Pour Renaud Lavillenie, Ghani Yalouz est tout aussi confiant.

"Il a démontré qu'il savait être très régulier. C'est un battant qui arrive toujours à se dépasser. Il est très souvent sur les podiums et à Londres, même si le concours de la perche est toujours aléatoire, il sera l'un des favoris", pense-t-il à propos du Clermontois.

Du côté des surprises et des nouveaux visages, le DTN pense que le public français va certainement apprendre à découvrir et à aimer la nouvelle championne d'Europe du saut en longueur Eloyse Lesueur, "une fille exceptionnelle, extraordinaire qui se frottera à Londres à un niveau très relevé".
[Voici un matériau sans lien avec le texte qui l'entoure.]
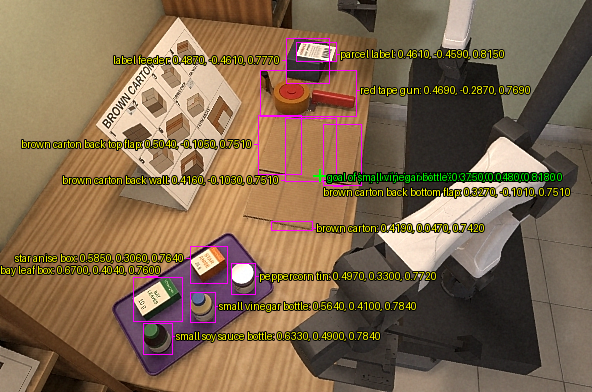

"Après, il y en a beaucoup d'autres qui peuvent jouer les outsiders. Je pense notamment à Antoinette Nana Djimou Ida à l'heptathlon, à Vanessa Boslak à la perche, à Garfield Darien sur 110m haies et aux relais, bien entendu."

Conscient qu'aucun détail ne doit être négligé dans ce genre de compétition, la FFA a décidé de placer ses athlètes dans les meilleures conditions à Londres, notamment sur le plan psychologique.

"On a décidé de privilégier leur environnement et de faire en sorte qu'un maximum d'entre eux, environ une trentaine, puissent avoir leur entraîneur personnel sur place. Nous sommes une des seules fédérations à faire cela", explique Ghani Yalouz.

"On va faire le maximum pour accompagner au mieux les athlètes. On va notamment les faire partir à J-3, J-4, histoire qu'ils ne tournent pas en rond au village olympique et qu'ils soient dans le meilleur environnement possible."